Seorang pemuda terlihat duduk termenung di sebuah teras rumah. Dia adalah Fulan, anak pak Karya yang baru mengalami kecelakaan lalu lintas hingga kedua kakinya harus diamputasi. Amputasi kaki tersebut telah memukul jiwa Fulan, pemuda yang dulu energik dan selalu ceria kini menjadi pemurung, suka menyendiri, dan mudah tersinggung. Fulan tidak lagi terlihat main gitar sambil menyanyikan lagu kesayangannya dengan gaya konser, dia juga tidak mau lagi hadir dalam rapat Karang Taruna. Padahal dulu sebelum terjadi kecelakaan yang menimpa dirinya, Fulan adalah pemuda yang paling vokal dalam setiap rapat pengurus Karang Taruna, ide-idenya cukup cemerlang, maka tak salah jika tahun kemarin dia terpilih untuk mewakili kotanya menjadi Pemuda Pelopor tingkat Nasional.
Kecelakaan lalu lintas tersebut telah mengubah 180 derajat kehidupan Fulan. Bagi Fulan dunia seakan begitu sempit dan masa depan hanya mimpi kosong yang hampa. Dalam catatan hariannya Fulan menuliskan bahwa dia telah mengubur dalam-dalam impian dan cita-citanya, karena dia sudah tidak yakin bahwa dia dapat mewujudkan impiannya dengan kondisi yang sekarang dia miliki. Me-mang telah menjadi kenyataan yang tak terbantahkan bahwa Fulan kini menyandang predikat baru sebagai se-orang difabel. Predikat baru tersebut telah membuatnya menjadi risih dan minder, karena difabel bagi dia dan masyarakat sekitar identik dengan ketidakberdayaan dan aib. Yang ada dalam benak pikiran Fulan sekarang ini hanyalah penyesalan dan ratapan akan nasib yang menimpa dirinya.
Difabel, bagi sebagian masyarakat kita masih dipandang sebagai sebuah tragedi. Tak seorangpun yang sudi untuk menerima keadaan difabel, meskipun itu sebuah kejadian yang tidak disengaja.
Setiap individu pasti akan melakukan penolakan ketika difabel itu menimpa dirinya. Biasanya respon yang muncul adalah stress, putus asa, rendah diri, merasa tidak berharga, dan seringkali individu tersebut menjadi sangat sensitif. Namun bagaimanapun difabel adalah suatu realitas. Ketika ia terjadi atau menimpa seseorang maka ia tak terelakkan.

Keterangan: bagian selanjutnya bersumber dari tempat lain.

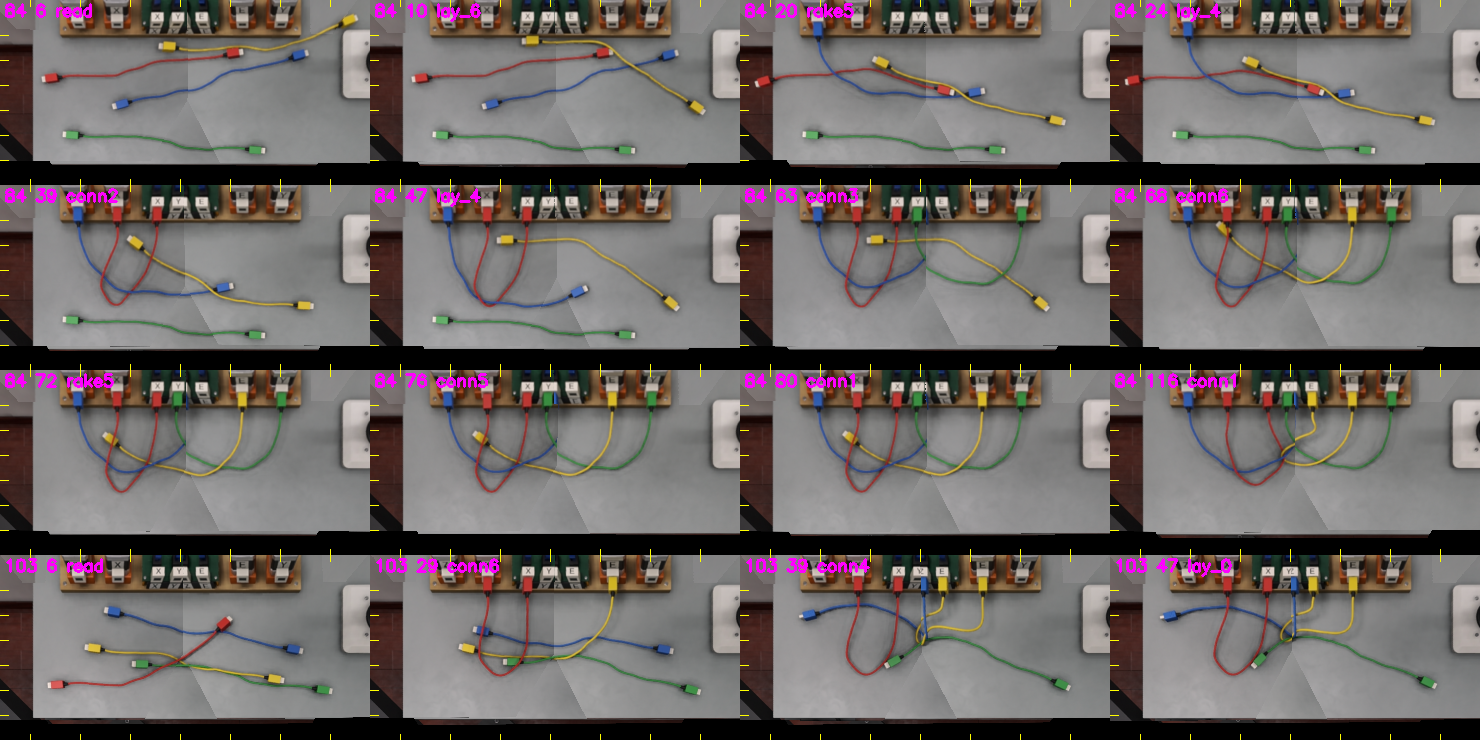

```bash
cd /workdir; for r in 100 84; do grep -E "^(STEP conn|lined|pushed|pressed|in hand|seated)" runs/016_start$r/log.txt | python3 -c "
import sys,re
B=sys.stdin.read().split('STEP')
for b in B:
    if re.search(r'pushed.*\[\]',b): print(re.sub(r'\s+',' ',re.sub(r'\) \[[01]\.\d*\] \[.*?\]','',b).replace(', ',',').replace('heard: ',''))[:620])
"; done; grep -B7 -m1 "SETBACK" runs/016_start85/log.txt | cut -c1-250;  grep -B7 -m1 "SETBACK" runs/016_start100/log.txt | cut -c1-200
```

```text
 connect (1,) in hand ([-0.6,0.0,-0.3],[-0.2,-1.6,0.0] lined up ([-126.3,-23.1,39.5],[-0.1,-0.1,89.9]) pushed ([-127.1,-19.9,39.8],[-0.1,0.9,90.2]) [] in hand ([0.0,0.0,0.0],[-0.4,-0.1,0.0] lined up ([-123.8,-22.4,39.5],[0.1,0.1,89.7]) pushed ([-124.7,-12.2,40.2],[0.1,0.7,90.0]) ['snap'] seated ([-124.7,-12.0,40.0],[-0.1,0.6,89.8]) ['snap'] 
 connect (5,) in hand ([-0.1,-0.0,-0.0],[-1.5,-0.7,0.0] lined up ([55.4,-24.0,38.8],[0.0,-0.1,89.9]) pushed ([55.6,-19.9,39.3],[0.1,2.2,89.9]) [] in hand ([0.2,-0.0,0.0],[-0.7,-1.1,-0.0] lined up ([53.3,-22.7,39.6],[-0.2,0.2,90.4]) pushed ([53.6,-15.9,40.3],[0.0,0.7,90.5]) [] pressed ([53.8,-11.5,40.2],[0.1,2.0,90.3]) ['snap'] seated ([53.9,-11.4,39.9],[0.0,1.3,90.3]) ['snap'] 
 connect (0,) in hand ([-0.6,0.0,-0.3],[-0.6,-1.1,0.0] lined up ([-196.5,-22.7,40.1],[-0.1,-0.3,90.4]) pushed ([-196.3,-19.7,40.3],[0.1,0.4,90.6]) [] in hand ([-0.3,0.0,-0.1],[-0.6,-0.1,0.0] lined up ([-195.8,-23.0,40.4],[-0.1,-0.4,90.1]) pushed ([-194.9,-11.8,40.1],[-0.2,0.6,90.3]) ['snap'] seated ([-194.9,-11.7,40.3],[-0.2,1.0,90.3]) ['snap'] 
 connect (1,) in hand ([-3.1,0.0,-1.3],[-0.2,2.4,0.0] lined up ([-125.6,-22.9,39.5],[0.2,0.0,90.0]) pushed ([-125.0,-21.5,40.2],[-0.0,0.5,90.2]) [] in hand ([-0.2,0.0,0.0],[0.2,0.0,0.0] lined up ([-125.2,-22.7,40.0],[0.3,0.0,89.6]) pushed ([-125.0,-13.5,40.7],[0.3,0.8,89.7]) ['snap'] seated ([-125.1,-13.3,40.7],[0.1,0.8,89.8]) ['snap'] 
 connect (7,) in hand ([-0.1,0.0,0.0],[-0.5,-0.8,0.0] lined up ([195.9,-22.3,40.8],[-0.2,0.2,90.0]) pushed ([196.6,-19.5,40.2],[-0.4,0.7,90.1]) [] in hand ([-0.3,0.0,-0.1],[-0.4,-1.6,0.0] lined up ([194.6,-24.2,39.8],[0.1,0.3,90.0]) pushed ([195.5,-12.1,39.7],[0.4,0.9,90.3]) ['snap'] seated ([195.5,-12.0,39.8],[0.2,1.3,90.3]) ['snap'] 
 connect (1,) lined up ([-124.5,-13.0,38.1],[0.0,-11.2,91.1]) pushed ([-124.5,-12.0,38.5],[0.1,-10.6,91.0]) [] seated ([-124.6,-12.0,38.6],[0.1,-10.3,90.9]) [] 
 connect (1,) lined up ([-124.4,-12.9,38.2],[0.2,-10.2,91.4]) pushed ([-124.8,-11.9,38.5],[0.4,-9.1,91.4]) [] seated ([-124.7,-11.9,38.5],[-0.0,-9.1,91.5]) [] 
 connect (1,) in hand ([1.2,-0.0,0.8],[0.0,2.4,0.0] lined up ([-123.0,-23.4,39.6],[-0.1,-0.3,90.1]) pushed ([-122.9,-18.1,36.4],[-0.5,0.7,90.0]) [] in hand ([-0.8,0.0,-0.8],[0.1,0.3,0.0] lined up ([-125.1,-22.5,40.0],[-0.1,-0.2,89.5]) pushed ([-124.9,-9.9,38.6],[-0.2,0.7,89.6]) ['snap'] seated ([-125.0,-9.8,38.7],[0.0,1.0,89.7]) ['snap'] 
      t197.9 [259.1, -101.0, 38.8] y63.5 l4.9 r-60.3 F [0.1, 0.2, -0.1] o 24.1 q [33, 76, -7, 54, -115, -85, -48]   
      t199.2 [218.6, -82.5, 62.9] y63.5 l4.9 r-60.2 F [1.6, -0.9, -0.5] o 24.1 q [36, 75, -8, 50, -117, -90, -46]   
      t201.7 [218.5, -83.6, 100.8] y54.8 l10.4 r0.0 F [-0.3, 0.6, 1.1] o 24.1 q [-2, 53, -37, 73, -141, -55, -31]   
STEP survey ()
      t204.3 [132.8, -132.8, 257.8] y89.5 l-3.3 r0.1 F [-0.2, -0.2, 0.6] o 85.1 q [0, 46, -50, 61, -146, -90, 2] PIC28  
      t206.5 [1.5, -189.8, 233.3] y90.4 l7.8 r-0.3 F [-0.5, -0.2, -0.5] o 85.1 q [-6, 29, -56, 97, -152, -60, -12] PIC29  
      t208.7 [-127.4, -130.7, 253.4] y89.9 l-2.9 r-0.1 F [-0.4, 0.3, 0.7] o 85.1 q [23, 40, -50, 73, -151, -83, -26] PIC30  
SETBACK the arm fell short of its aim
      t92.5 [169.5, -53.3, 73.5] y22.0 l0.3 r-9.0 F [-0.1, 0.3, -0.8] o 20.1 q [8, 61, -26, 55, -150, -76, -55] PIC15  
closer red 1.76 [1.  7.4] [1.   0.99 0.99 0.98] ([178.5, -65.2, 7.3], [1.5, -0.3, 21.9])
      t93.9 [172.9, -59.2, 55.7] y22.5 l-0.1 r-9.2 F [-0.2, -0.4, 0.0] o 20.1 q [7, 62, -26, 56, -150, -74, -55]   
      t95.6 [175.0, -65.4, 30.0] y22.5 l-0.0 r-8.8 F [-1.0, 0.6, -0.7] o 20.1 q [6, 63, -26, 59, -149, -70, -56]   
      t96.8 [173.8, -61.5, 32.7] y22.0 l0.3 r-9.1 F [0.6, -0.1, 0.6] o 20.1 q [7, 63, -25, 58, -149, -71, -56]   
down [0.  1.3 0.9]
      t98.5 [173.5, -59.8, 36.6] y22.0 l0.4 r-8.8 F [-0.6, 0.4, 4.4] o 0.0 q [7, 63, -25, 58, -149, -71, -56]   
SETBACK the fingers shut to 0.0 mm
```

Sehingga satu-satunya hal yang dapat dilakukan adalah menerima kondisi difabel sebagai sebuah realitas. “Menerima? adalah kata yang mudah diucapkan namun sangat sulit untuk dilakukan. Menerima realitas memang butuh proses yang mendalam. Namun jika seseorang telah mampu melampau tahapan proses penerimaan diri, maka penerimaan diri tersebut dapat menjadi energi yang sangat dasyat untuk menggapai impian. Sebaliknya jika seseorang individu belum melalui tahapan penerimaan diri terhadap kondisi dirinya, maka difabel dapat menjadi belenggu kehidupan dirinya.
Fulan merasa sangat terpukul dan dunia menjadi sangat sempit baginya karena dia tidak dapat menerima kenyataan bahwa dia sekarang adalah seorang difabel. Namun ceritanya pasti akan menjadi lain, jika Fulan dapat menerima kondisi fisik yang sekarang ada pada dirinya. Kehidupan akan menjadi wajar-wajar saja dan mungkin akan menjadi sangat indah secara spiritualitas, ketika Fulan mampu mengolah kondisi difabel yang ada pada dirinya sebagai sebuah mesin pendorong untuk menggapai impiannya.